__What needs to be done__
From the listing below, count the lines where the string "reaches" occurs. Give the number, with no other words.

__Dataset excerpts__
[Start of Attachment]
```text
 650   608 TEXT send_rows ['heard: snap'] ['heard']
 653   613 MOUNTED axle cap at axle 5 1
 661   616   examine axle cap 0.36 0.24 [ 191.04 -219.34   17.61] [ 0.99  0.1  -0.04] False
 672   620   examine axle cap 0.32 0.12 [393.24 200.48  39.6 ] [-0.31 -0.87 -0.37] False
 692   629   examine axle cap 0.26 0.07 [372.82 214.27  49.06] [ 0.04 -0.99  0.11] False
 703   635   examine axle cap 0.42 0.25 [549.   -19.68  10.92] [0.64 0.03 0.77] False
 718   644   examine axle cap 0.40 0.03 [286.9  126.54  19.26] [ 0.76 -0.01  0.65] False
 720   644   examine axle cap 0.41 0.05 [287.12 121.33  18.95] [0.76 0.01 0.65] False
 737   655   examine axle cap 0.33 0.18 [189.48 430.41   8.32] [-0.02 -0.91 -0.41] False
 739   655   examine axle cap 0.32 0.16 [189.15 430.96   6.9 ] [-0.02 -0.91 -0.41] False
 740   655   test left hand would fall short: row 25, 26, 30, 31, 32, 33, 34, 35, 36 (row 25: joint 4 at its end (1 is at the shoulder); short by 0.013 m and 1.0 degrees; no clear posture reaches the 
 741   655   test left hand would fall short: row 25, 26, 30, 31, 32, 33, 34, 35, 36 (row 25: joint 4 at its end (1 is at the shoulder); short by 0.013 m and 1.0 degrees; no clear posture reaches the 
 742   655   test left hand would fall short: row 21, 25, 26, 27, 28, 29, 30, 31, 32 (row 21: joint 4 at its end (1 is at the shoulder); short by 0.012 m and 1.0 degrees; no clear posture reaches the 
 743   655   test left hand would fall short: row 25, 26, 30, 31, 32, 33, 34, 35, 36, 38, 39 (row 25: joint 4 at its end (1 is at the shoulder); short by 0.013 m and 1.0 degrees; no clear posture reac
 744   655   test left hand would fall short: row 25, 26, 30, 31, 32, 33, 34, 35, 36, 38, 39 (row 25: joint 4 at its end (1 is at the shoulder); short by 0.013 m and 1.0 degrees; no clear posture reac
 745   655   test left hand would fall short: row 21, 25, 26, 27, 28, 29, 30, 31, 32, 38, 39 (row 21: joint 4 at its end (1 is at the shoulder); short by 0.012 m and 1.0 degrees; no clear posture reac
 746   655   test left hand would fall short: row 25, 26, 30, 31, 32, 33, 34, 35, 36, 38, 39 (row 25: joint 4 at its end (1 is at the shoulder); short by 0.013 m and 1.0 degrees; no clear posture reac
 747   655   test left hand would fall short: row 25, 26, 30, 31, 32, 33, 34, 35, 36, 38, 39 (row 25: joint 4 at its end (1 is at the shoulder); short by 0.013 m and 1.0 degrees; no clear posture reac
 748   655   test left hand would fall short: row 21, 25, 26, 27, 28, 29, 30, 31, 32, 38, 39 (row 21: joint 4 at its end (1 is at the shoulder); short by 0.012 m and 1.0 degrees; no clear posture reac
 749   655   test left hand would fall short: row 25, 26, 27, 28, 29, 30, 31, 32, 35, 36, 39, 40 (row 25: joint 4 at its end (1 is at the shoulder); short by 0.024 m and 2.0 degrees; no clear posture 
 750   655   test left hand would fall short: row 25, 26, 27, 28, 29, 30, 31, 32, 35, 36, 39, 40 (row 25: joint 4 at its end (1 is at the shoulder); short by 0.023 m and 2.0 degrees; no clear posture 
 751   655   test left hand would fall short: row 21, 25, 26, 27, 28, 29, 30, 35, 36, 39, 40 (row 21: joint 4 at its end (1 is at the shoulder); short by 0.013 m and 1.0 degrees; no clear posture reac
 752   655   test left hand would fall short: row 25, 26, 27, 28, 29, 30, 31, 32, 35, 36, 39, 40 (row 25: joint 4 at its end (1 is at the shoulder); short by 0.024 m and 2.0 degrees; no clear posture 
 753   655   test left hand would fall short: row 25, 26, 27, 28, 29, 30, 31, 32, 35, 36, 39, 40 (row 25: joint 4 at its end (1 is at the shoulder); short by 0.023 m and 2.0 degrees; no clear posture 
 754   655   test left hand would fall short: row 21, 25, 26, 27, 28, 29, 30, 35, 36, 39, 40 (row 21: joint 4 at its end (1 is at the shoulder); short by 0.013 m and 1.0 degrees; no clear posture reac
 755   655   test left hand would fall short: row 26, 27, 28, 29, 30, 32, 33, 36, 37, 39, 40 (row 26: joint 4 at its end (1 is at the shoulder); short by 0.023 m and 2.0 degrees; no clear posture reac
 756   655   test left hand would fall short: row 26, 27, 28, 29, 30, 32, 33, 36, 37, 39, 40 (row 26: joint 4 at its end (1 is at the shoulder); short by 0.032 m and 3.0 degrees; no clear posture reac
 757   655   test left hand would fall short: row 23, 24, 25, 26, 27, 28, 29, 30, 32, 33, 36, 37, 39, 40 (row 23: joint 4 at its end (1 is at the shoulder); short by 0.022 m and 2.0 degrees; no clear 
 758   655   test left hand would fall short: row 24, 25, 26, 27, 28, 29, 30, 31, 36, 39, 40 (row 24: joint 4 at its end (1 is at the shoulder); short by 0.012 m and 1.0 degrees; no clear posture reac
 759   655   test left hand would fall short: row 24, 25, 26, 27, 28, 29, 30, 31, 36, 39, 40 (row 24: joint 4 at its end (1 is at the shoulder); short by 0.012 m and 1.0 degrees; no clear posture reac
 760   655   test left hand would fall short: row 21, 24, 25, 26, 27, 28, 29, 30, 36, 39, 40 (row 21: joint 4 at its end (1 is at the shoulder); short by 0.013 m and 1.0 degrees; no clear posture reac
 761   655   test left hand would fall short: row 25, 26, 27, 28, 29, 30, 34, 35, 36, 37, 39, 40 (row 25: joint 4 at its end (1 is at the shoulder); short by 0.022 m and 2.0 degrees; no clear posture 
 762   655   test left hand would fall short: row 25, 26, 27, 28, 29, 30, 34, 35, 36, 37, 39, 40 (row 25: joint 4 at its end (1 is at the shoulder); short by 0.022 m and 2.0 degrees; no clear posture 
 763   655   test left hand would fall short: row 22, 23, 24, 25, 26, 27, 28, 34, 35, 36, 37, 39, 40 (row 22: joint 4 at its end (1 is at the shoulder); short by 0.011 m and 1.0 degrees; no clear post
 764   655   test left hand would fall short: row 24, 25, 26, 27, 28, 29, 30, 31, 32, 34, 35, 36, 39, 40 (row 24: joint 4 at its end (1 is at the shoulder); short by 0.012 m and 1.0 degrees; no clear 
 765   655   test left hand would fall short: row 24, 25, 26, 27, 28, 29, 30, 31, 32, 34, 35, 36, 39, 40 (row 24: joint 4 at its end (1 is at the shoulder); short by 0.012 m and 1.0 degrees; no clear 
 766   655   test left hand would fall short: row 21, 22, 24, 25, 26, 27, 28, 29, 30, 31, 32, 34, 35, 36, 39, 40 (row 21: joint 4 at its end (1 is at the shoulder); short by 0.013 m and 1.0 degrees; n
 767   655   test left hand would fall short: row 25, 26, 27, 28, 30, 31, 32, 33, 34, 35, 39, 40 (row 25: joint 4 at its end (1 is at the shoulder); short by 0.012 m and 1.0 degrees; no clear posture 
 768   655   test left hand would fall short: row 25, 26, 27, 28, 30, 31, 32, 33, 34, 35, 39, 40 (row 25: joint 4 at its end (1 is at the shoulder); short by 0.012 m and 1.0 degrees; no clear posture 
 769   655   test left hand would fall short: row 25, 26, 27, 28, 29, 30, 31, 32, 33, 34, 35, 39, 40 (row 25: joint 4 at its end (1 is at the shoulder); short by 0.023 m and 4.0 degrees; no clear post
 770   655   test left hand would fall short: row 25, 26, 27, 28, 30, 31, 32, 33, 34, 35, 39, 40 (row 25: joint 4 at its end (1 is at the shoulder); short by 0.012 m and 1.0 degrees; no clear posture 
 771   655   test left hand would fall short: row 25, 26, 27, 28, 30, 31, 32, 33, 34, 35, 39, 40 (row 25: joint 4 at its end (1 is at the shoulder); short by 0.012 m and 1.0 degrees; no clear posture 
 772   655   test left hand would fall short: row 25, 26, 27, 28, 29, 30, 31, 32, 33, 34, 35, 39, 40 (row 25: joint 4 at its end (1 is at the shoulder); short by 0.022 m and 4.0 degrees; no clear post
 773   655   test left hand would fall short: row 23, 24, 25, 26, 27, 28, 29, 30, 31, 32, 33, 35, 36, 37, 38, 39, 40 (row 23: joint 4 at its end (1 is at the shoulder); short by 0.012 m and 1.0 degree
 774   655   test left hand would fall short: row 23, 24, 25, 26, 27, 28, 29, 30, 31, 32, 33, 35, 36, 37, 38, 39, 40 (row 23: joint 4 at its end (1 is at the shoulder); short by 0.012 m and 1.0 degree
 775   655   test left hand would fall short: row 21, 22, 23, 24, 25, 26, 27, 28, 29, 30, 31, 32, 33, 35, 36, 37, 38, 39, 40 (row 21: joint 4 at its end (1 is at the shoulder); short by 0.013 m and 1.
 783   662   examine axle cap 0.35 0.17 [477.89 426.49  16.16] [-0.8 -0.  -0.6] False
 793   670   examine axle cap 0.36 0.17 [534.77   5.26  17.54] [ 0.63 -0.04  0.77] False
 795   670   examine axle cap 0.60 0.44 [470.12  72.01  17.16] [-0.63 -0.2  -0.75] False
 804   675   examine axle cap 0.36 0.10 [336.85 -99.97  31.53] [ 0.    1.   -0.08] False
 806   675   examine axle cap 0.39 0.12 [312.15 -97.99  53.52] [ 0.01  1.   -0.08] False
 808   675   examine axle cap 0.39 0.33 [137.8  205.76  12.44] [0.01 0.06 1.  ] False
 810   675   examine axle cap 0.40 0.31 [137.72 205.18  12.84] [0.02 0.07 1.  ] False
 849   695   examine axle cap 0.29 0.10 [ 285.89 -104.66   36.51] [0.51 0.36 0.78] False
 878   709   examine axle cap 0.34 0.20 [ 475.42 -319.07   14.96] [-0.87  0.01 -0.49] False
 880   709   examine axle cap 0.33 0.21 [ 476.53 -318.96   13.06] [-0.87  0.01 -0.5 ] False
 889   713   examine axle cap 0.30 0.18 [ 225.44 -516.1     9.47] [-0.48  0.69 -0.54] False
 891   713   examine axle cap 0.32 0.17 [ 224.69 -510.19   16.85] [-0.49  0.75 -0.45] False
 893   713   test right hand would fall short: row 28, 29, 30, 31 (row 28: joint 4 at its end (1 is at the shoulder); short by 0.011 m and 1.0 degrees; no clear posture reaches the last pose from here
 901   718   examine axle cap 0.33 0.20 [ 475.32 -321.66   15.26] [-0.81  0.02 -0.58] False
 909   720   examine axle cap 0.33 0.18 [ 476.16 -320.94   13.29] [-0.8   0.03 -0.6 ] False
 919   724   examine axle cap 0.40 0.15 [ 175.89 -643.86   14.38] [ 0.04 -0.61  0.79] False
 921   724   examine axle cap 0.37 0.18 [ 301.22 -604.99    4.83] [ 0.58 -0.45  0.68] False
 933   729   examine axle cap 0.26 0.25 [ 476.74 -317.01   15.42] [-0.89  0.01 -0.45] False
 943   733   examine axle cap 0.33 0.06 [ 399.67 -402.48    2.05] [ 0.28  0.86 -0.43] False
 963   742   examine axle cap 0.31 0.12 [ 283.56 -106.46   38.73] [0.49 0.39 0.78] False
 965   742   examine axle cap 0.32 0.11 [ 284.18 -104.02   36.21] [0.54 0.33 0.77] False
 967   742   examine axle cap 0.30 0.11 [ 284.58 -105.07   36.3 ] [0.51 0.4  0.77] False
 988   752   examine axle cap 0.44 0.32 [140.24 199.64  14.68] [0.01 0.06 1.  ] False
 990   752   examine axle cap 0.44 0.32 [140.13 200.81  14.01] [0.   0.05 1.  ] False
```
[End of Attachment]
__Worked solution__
4